Wisconsin Supreme Court Decision Paves Way for Kohler Golf Course

Rebecca Dallet’s statewide victory in the 2018 Wisconsin Supreme Court race was seen as a triumph for liberals. Dallet beat Michael Screnock to win a seat on the State’s highest court, but she ran against Donald Trump. Her campaign featured Trump in TV commercials that asserted “our values are under attack.”

But campaigns are one thing and the business of being a Supreme Court Justice in Wisconsin is apparently another.

On February 14, the Sheboygan Press reported that the Supreme Court of Wisconsin had given Kohler Company a Valentine’s present. The largest employer in Sheboygan County had received a favorable decision from the court that moves it one step closer to building a championship golf course north of Kohler-Andrae State Park – using the State Park’s land to build an entrance and a maintenance facility for the golf course and destroying a magnificent  beech forest and a rare dunal ecosystem in the process.

Justice Dallet not only voted with the majority, she wrote the decision that gave the city of Sheboygan the right to annex 247 acres from the Town of Wilson, land that belongs to Kohler and on which the company wants to build the proposed, Pete-Dye designed, environmentally devastating golf course.

Attorneys for the Town of Wilson said Kohler had used what are known as “balloon-string” tactics to justify the annexation, buying a thin strip of property that connected the rest of its land to the city of Sheboygan, which is likely to approve the permit for the golf course. According to the Sheboygan Press, 3 out of 5 Town of Wilson board members oppose the golf course, as do most of its residents.

John Ehmann, the Town of Wilson board chairman, said he hoped the “city of Sheboygan will develop the land responsibly . . . by taking seriously the environmental and other impacts” to the property itself, which includes the ridge and swale wetland Kohler wants to replace with greens and golf carts, as well as “surrounding town residents” who are likely to be impacted by the Kohler development as it disturbs, not only a fragile Lake Michigan ecosystem, but also a rapidly eroding shoreline.

Sheboygan Mayor Mike Vandersteen declared that the decision was “great news for the city” and that it didn’t “seem there’s any door open to reverse this.” Environmental impacts are not on Vandersteen’s radar.

The Wisconsin Supreme Court decision written by Dallet was based on the “rule of reason” – basically that, if it promotes the interest of the municipality seeking the annexation, it gets done.
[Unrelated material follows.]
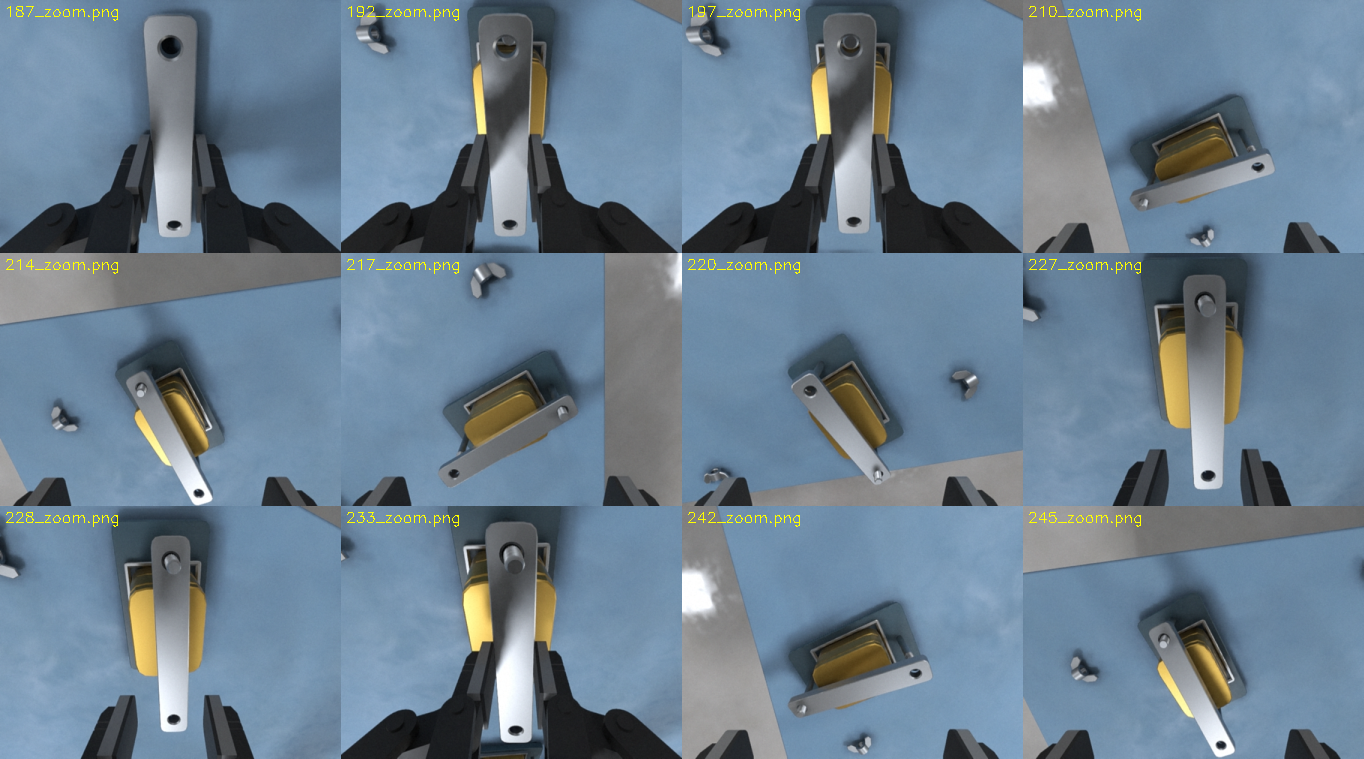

Ironically, the only justices who made any objection were staunch conservatives Rebecca Bradley and Brian Hagedorn, both of whom voted with the majority but felt compelled to raise some issues. Bradley pointed out that this “rule of reason” idea is not statutory, and Hagedorn noted that the “rule of reason” is a tricky one. What seems reasonable today may not be so reasonable tomorrow.

Exactly. The question is, once the beech forest and the rare plants are gone, replaced by rolls of sod, diesel-spewing mowers, Round-up to keep the greens green, and a big old club house and parking lot, with a few reeds popping out of a dune here and there for atmosphere and design detail, will the golf course plan still seem “reasonable”?

Is it reasonable to chop down a beech forest to build yet another golf course when the company already has three in the area? The 2020 Ryder Cup is slated for Kohler’s Whistling Straits course, which already has the bragging rights to being a challenging, superbly landscaped course on land that wasn’t a rare ecosystem, though Kohler’s many permit violations at Whistling Straits, and its arrogance toward the course’s neighbors, should be taken into account when the company’s future plans are considered.

Is it reasonable to tout the jobs another golf course will bring to the area when employers in Sheboygan already have more openings they can fill – openings for skilled jobs like welders and machinists, not for college kids on summer break making eight bucks an hour joyriding on lawn mowers?

And is it reasonable to build another attraction in Sheboygan that will draw thousands of cars on weekends – through what was once a pristine State Park, mind you – when Sheboygan County already has some of the worst ozone levels in the State?

I think somebody needs to sit down with Rebecca Dallet and ask her what the word “reasonable” means.

The recently released Wisconsin Statewide Forest Action Plan for 2020 contains some important reminders for our Supreme Court justices as well as our business community. We must take into account the role that forests and wetlands play in climate regulation and in our spiritual, economic, and physical health. The FAP says that forests “provide a unique opportunity to address climate change . . . Forests have the ability to work as carbon sinks, meaning they can offset about 11 percent, annually, of the total greenhouse gas emissions in the U.S.”

Donald Trump, meantime, seems to feel that forests and other wild lands are just so much empty space that needs to be developed in order to give it value. It is disappointing to discover that Rebecca Dallet’s values are not so different from Trump’s after all. She is a legal advocate for the same policies, using the power of the State Supreme Court to further the destruction of vital natural resources.

Our courts, our business community, and our citizens need to unite under a different system of values, ones that recognizes the important function of our wild spaces, and acknowledges that unlimited, unregulated development cannot continue.